Очнувшись, я первым делом спросил про товарный поезд. Так и не прибыл. Не мешкая ни секунды, я вскочил на дрезину и погнал ее полным ходом сквозь расходящуюся рассветную марь. Через полчаса был в Верховках.
Уже на подъезде я заметил, что произошло нечто необычайное. Обычно спокойное и пустынное привокзалье было забито толпой, осаждавшей станционное здание. Бешено расталкивая людей, я прорвался в служебное помещение. Там я застал двух мужчин, склонившихся над диваном, на котором с закрытыми глазами лежал Йошт. Оттолкнув одного из них, я схватил друга за руку. Но рука его, окоченелая и холодная как мрамор, выскользнула из моей и бессильно свесилась. Лицо под шапкой буйных пепельных волос, уже схваченное холодом смерти, застыло в чуть заметной ласковой усмешке.
— Сердечный удар, — пояснил врач, стоящий рядом. — Случился ровно в полночь.
Я почувствовал острую, колющую боль в левой стороне груди. Поднял глаза на часы, висящие над столом, — они указывали двенадцать: стрелки замерли в трагическую минуту.
Я присел на диван рядом с Йоштом.
— Он умер сразу? — спросил я у врача.
— Мгновенно. Смерть наступила ровно в двенадцать часов ночи во время телефонного разговора. Я прибыл сюда в десять минут первого, уведомленный одним из сотрудников станции.

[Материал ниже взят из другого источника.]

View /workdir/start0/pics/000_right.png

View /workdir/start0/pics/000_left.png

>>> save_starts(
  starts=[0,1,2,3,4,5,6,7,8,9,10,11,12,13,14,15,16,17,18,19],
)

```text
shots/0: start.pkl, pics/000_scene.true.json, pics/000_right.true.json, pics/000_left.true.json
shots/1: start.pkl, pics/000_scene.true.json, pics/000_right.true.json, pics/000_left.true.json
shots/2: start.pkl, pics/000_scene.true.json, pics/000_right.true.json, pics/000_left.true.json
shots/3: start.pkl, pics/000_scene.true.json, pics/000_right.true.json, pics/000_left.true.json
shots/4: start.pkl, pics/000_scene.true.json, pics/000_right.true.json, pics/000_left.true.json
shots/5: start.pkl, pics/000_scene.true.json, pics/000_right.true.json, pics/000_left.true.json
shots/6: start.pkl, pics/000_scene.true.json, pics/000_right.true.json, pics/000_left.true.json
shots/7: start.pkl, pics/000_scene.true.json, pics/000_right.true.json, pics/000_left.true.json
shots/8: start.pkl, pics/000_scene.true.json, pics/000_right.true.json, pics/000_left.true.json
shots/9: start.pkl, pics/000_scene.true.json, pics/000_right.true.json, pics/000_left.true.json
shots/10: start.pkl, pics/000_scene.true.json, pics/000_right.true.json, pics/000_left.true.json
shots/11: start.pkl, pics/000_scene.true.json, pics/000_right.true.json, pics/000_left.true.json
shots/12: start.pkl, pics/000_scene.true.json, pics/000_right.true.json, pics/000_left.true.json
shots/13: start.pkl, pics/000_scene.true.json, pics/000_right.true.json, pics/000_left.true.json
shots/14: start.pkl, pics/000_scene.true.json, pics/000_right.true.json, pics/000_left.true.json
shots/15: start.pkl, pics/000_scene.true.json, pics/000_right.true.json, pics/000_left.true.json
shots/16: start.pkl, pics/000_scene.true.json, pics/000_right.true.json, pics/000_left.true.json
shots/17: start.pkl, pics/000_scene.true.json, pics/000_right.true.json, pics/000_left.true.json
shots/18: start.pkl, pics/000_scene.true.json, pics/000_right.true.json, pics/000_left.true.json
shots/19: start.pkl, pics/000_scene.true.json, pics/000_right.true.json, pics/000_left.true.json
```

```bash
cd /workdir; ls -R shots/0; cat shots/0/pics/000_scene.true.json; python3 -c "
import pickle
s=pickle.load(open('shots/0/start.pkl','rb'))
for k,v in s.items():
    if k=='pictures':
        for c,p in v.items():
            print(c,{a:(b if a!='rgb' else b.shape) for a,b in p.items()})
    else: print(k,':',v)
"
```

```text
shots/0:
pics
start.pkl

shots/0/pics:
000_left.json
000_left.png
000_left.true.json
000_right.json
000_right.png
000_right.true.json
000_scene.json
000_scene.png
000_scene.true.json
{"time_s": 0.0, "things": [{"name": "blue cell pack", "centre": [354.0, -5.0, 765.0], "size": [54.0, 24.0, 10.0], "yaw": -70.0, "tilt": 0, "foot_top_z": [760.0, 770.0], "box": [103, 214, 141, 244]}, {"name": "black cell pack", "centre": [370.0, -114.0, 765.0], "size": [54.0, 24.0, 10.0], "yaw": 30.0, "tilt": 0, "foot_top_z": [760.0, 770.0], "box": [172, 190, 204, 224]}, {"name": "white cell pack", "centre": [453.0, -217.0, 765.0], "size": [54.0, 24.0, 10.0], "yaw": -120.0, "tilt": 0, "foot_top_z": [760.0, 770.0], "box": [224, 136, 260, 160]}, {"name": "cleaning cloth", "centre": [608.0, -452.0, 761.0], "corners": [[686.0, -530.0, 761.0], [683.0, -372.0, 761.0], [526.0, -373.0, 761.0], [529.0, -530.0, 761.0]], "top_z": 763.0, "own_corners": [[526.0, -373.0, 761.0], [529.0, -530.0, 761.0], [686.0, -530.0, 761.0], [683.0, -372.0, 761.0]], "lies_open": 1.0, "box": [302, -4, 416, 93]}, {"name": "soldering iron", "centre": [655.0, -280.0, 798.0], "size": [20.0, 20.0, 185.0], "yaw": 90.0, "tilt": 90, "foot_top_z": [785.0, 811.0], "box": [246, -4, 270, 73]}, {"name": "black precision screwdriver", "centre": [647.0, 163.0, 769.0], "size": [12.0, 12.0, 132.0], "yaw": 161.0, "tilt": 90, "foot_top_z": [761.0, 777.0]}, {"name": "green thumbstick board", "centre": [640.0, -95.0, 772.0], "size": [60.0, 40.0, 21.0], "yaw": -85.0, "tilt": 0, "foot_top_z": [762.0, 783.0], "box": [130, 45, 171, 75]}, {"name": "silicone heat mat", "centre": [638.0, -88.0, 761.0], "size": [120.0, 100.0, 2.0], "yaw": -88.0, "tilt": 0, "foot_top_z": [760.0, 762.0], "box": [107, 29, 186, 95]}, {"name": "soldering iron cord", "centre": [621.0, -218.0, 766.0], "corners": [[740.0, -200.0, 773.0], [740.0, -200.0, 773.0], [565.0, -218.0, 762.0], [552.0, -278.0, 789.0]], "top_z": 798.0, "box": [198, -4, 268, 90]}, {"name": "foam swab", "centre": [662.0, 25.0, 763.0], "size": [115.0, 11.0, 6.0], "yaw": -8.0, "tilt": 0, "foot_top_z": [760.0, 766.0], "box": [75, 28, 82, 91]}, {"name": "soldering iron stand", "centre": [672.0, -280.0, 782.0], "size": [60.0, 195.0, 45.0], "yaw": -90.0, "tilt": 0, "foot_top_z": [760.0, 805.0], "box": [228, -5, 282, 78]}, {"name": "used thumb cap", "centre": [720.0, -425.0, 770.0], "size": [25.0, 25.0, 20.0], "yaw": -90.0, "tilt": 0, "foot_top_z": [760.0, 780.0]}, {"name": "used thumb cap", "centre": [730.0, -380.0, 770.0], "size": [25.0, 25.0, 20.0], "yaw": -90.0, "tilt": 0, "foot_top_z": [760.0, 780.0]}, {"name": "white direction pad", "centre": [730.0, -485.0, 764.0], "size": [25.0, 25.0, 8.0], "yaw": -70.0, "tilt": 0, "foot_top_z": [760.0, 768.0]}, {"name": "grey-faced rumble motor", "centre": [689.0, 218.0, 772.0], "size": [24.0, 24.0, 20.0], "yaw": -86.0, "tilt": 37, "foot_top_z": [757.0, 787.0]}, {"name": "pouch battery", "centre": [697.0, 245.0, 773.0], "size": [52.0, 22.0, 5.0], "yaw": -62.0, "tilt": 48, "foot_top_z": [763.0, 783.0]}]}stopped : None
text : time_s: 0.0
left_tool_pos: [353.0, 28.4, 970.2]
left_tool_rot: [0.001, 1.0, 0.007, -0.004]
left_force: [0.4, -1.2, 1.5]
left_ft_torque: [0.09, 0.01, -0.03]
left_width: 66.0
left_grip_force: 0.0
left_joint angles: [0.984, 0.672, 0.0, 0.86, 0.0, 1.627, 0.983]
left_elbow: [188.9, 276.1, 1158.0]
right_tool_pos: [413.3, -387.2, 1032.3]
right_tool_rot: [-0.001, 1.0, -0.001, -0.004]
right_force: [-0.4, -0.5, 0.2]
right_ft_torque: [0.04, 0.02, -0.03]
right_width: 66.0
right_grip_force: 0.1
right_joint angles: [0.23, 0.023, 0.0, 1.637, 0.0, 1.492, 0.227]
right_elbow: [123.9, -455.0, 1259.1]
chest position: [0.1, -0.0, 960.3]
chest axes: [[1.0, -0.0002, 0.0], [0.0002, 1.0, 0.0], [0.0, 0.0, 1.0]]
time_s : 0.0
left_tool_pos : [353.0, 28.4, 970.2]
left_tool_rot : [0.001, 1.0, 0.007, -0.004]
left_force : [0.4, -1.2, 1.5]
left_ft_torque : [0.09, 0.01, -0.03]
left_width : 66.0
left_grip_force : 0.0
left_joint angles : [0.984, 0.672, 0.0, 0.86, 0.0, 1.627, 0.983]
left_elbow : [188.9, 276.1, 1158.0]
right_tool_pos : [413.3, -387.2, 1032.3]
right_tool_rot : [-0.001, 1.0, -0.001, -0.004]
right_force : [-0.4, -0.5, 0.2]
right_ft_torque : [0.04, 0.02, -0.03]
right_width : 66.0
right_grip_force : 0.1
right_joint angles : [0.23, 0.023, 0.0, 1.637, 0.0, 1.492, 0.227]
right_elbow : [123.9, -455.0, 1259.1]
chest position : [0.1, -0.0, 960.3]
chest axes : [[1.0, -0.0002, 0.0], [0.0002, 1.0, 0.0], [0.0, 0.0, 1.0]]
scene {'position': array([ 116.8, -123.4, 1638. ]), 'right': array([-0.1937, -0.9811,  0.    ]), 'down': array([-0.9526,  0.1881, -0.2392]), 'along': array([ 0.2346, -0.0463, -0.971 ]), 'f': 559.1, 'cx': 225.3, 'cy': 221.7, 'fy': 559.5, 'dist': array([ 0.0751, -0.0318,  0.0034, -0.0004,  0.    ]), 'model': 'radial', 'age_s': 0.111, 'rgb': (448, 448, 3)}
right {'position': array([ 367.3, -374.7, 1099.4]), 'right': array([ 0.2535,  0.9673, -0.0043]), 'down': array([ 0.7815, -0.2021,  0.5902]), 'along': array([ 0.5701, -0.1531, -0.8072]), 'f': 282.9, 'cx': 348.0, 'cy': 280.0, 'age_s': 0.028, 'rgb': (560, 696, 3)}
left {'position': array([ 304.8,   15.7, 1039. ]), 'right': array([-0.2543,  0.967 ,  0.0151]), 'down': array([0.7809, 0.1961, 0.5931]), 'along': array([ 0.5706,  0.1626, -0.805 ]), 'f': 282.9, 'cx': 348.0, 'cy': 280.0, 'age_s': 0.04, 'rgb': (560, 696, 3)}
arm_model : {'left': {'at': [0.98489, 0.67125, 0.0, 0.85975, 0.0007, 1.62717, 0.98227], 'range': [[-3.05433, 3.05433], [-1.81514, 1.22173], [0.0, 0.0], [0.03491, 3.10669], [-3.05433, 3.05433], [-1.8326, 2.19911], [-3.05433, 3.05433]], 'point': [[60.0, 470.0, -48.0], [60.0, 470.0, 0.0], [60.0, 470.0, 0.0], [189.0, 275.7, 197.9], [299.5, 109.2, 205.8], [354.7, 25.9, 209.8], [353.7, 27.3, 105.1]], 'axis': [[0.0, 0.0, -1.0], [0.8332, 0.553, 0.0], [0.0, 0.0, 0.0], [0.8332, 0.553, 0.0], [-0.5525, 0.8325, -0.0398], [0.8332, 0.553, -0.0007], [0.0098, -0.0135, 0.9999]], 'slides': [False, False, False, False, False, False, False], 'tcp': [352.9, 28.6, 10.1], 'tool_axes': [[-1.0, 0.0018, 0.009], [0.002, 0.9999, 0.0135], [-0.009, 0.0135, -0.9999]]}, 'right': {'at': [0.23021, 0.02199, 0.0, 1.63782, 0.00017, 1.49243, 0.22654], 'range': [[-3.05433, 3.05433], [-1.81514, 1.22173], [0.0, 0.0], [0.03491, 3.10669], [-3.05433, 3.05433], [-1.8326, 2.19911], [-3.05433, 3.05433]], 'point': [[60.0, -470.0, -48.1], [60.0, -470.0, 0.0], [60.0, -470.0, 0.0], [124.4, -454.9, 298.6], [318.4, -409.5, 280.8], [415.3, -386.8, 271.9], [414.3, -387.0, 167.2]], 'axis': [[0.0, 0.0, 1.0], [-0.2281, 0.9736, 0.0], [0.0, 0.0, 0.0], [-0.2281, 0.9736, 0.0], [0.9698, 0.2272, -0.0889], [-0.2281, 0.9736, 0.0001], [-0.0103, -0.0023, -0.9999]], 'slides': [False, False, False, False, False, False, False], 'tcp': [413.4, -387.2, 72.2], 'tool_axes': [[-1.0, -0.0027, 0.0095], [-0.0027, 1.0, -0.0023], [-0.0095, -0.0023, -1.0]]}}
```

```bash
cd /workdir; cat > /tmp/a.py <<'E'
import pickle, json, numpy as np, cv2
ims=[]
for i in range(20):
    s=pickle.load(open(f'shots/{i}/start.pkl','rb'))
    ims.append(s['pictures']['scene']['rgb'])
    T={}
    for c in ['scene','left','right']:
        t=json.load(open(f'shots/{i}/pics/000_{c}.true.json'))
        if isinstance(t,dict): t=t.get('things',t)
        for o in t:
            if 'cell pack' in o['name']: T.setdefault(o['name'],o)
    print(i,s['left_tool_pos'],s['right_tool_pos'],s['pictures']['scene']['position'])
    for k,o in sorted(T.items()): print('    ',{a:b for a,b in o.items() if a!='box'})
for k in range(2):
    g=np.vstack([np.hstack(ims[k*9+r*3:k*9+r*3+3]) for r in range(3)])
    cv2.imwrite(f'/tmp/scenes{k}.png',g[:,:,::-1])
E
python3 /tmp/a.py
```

Пан Йошт был уже мертв.
— Кто же общался со мной по телеграфу в третьем часу ночи? — спросил я, вглядевшись в лицо друга.
Присутствующие удивленно переглянулись.
— Исключено, — ответил мне помощник Йошта. — В эту комнату я вошел около часа ночи, чтобы принять дела, и с того времени не покидал служебное помещение ни на минуту. Нет, пан начальник, ни я, ни кто иной из сотрудников не пользовались этой ночью телеграфным аппаратом.
— Тем не менее, — вполголоса настаивал я, — сегодня ночью, в третьем часу я получил депешу из Верховок.
Воцарилось глухое, напряженное молчание.
— Письмо!
Я вынул из кармана письмо, разорвал конверт: адресовано мне. Йошт писал:
«Ultima Thule, 13 июля
Дорогой Ромек!
Я должен погибнуть — скоро, внезапно. Человек, показавшийся мне сегодняшней ночью в одном из окон лачуги, — я сам. Настал срок исполнить мою миссию, тебя же я выбираю в посредники. Расскажешь людям, засвидетельствуешь истину. Может, тогда поверят, что существует и мир иной… Прощай! Нет! До свидания — до встречи по ту сторону…
Казимеж».
ЧУМАЗЛАЙ
Утомленный беспрерывным хождением по вагонам, охрипший от выкрикивания станций в осенний, влагой набухший воздух, он мог наконец расслабиться на узенькой, обитой клеенкой лавке, радуясь долгожданному роздыху. Нынешний рейс подходил к концу, поезд уже прошел отрезок густо расположенных станций и мчался во весь опор к конечному пункту. Теперь ему больше не придется то и дело срываться с места, сбегать по ступенькам вниз и сорванным голосом объявлять всему свету, что поезд прибыл на станцию такую-то, пересадка туда-то, остановка пять, десять или целых пятнадцать минут.
Он погасил висящий на груди фонарик, поставил его высоко на полку, снял и повесил на крючок шинель.
Суточное дежурство так было забито всяческими делами, что он даже перекусить не успел. Организм требовал своего. Боронь вынул из сумки припасы и занялся едой. Серые выцветшие глаза кондуктора неподвижно уставились в оконное стекло, словно вглядываясь в мир, проносившийся мимо. Стекло подрагивало от неровного хода поезда, но все равно оставалось гладким и черным, не пропускающим сквозь себя ничего.